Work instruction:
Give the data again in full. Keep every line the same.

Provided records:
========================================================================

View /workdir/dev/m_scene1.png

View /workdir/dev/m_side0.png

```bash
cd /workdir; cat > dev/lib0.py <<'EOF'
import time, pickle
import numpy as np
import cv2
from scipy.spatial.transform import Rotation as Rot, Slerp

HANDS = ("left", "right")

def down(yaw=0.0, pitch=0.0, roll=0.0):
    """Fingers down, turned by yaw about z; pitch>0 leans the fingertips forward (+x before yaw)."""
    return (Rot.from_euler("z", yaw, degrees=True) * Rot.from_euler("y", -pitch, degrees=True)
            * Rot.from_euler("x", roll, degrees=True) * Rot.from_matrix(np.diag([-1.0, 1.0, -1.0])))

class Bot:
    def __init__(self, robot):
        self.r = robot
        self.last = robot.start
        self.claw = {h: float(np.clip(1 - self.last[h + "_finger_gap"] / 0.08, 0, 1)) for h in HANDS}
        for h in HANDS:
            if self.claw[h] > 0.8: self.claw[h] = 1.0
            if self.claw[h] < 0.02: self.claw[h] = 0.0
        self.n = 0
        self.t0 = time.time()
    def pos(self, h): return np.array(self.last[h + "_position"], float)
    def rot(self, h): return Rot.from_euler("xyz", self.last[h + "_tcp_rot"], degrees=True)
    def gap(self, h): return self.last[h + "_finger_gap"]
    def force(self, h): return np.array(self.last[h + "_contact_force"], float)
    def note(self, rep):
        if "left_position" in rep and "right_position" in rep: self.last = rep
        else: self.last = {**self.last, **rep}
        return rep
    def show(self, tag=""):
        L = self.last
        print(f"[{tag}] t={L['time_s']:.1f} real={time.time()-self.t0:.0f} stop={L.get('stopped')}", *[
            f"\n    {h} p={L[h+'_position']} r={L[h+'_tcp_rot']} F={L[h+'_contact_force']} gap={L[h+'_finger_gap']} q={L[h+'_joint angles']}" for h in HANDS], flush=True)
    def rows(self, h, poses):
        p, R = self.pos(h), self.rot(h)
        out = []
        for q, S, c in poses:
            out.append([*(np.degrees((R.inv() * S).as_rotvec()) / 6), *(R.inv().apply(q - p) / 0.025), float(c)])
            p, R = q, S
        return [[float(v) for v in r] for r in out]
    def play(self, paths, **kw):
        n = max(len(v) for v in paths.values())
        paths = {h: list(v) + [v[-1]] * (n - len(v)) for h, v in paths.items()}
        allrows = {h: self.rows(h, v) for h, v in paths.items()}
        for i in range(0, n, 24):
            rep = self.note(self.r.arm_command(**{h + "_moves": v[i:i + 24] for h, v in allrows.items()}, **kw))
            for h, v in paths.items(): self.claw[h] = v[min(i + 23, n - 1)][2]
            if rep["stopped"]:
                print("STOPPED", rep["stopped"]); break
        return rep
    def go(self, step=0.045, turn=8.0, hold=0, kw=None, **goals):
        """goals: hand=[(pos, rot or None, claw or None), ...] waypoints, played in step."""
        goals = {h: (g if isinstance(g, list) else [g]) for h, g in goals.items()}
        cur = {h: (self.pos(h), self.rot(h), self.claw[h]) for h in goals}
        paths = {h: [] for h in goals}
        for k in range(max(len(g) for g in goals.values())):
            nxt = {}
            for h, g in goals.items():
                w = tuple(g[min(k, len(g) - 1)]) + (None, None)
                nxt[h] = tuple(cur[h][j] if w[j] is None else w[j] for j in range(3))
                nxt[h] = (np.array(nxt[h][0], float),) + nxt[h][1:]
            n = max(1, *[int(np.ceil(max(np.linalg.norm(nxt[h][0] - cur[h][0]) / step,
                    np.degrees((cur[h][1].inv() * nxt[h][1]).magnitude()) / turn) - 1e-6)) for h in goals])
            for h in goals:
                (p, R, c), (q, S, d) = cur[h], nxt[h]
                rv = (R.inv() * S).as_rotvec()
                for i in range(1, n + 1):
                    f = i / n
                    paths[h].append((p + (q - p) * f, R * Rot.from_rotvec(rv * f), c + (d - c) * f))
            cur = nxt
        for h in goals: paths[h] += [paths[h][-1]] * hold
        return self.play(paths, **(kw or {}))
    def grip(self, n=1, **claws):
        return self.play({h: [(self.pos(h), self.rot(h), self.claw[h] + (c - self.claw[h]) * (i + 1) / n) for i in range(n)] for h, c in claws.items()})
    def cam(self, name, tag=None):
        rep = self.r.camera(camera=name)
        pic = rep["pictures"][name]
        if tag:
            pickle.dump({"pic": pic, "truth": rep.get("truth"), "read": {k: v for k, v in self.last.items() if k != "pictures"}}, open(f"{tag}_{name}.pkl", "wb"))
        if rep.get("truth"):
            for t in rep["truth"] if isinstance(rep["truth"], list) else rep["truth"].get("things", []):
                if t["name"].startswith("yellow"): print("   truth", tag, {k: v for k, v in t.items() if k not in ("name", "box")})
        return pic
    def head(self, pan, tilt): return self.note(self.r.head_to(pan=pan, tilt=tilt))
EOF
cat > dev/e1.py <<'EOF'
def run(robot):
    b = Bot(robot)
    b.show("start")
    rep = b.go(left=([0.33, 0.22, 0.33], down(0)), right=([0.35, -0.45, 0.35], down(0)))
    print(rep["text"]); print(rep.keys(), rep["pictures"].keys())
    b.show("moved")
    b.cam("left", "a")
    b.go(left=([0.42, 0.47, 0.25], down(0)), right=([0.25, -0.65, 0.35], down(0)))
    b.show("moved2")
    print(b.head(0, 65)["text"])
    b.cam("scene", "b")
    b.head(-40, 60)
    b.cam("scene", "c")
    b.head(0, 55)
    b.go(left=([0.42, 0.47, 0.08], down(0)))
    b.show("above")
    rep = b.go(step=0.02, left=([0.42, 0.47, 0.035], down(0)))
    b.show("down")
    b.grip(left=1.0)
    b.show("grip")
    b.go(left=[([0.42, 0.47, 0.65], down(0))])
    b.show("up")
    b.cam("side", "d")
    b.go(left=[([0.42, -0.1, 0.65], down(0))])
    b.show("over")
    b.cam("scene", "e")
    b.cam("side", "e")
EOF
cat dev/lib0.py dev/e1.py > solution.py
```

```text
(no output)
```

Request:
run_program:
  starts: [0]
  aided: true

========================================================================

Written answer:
View /workdir/dev/m_scene1.png

View /workdir/dev/m_side0.png

```bash
cd /workdir; cat > dev/lib0.py <<'EOF'
import time, pickle
import numpy as np
import cv2
from scipy.spatial.transform import Rotation as Rot, Slerp

HANDS = ("left", "right")

def down(yaw=0.0, pitch=0.0, roll=0.0):
    """Fingers down, turned by yaw about z; pitch>0 leans the fingertips forward (+x before yaw)."""
    return (Rot.from_euler("z", yaw, degrees=True) * Rot.from_euler("y", -pitch, degrees=True)
            * Rot.from_euler("x", roll, degrees=True) * Rot.from_matrix(np.diag([-1.0, 1.0, -1.0])))

class Bot:
    def __init__(self, robot):
        self.r = robot
        self.last = robot.start
        self.claw = {h: float(np.clip(1 - self.last[h + "_finger_gap"] / 0.08, 0, 1)) for h in HANDS}
        for h in HANDS:
            if self.claw[h] > 0.8: self.claw[h] = 1.0
            if self.claw[h] < 0.02: self.claw[h] = 0.0
        self.n = 0
        self.t0 = time.time()
    def pos(self, h): return np.array(self.last[h + "_position"], float)
    def rot(self, h): return Rot.from_euler("xyz", self.last[h + "_tcp_rot"], degrees=True)
    def gap(self, h): return self.last[h + "_finger_gap"]
    def force(self, h): return np.array(self.last[h + "_contact_force"], float)
    def note(self, rep):
        if "left_position" in rep and "right_position" in rep: self.last = rep
        else: self.last = {**self.last, **rep}
        return rep
    def show(self, tag=""):
        L = self.last
        print(f"[{tag}] t={L['time_s']:.1f} real={time.time()-self.t0:.0f} stop={L.get('stopped')}", *[
            f"\n    {h} p={L[h+'_position']} r={L[h+'_tcp_rot']} F={L[h+'_contact_force']} gap={L[h+'_finger_gap']} q={L[h+'_joint angles']}" for h in HANDS], flush=True)
    def rows(self, h, poses):
        p, R = self.pos(h), self.rot(h)
        out = []
        for q, S, c in poses:
            out.append([*(np.degrees((R.inv() * S).as_rotvec()) / 6), *(R.inv().apply(q - p) / 0.025), float(c)])
            p, R = q, S
        return [[float(v) for v in r] for r in out]
    def play(self, paths, **kw):
        n = max(len(v) for v in paths.values())
        paths = {h: list(v) + [v[-1]] * (n - len(v)) for h, v in paths.items()}
        allrows = {h: self.rows(h, v) for h, v in paths.items()}
        for i in range(0, n, 24):
            rep = self.note(self.r.arm_command(**{h + "_moves": v[i:i + 24] for h, v in allrows.items()}, **kw))
            for h, v in paths.items(): self.claw[h] = v[min(i + 23, n - 1)][2]
            if rep["stopped"]:
                print("STOPPED", rep["stopped"]); break
        return rep
    def go(self, step=0.045, turn=8.0, hold=0, kw=None, **goals):
        """goals: hand=[(pos, rot or None, claw or None), ...] waypoints, played in step."""
        goals = {h: (g if isinstance(g, list) else [g]) for h, g in goals.items()}
        cur = {h: (self.pos(h), self.rot(h), self.claw[h]) for h in goals}
        paths = {h: [] for h in goals}
        for k in range(max(len(g) for g in goals.values())):
            nxt = {}
            for h, g in goals.items():
                w = tuple(g[min(k, len(g) - 1)]) + (None, None)
                nxt[h] = tuple(cur[h][j] if w[j] is None else w[j] for j in range(3))
                nxt[h] = (np.array(nxt[h][0], float),) + nxt[h][1:]
            n = max(1, *[int(np.ceil(max(np.linalg.norm(nxt[h][0] - cur[h][0]) / step,
                    np.degrees((cur[h][1].inv() * nxt[h][1]).magnitude()) / turn) - 1e-6)) for h in goals])
            for h in goals:
                (p, R, c), (q, S, d) = cur[h], nxt[h]
                rv = (R.inv() * S).as_rotvec()
                for i in range(1, n + 1):
                    f = i / n
                    paths[h].append((p + (q - p) * f, R * Rot.from_rotvec(rv * f), c + (d - c) * f))
            cur = nxt
        for h in goals: paths[h] += [paths[h][-1]] * hold
        return self.play(paths, **(kw or {}))
    def grip(self, n=1, **claws):
        return self.play({h: [(self.pos(h), self.rot(h), self.claw[h] + (c - self.claw[h]) * (i + 1) / n) for i in range(n)] for h, c in claws.items()})
    def cam(self, name, tag=None):
        rep = self.r.camera(camera=name)
        pic = rep["pictures"][name]
        if tag:
            pickle.dump({"pic": pic, "truth": rep.get("truth"), "read": {k: v for k, v in self.last.items() if k != "pictures"}}, open(f"{tag}_{name}.pkl", "wb"))
        if rep.get("truth"):
            for t in rep["truth"] if isinstance(rep["truth"], list) else rep["truth"].get("things", []):
                if t["name"].startswith("yellow"): print("   truth", tag, {k: v for k, v in t.items() if k not in ("name", "box")})
        return pic
    def head(self, pan, tilt): return self.note(self.r.head_to(pan=pan, tilt=tilt))
EOF
cat > dev/e1.py <<'EOF'
def run(robot):
    b = Bot(robot)
    b.show("start")
    rep = b.go(left=([0.33, 0.22, 0.33], down(0)), right=([0.35, -0.45, 0.35], down(0)))
    print(rep["text"]); print(rep.keys(), rep["pictures"].keys())
    b.show("moved")
    b.cam("left", "a")
    b.go(left=([0.42, 0.47, 0.25], down(0)), right=([0.25, -0.65, 0.35], down(0)))
    b.show("moved2")
    print(b.head(0, 65)["text"])
    b.cam("scene", "b")
    b.head(-40, 60)
    b.cam("scene", "c")
    b.head(0, 55)
    b.go(left=([0.42, 0.47, 0.08], down(0)))
    b.show("above")
    rep = b.go(step=0.02, left=([0.42, 0.47, 0.035], down(0)))
    b.show("down")
    b.grip(left=1.0)
    b.show("grip")
    b.go(left=[([0.42, 0.47, 0.65], down(0))])
    b.show("up")
    b.cam("side", "d")
    b.go(left=[([0.42, -0.1, 0.65], down(0))])
    b.show("over")
    b.cam("scene", "e")
    b.cam("side", "e")
EOF
cat dev/lib0.py dev/e1.py > solution.py
```

```text
(no output)
```

Request:
run_program:
  starts: [0]
  aided: true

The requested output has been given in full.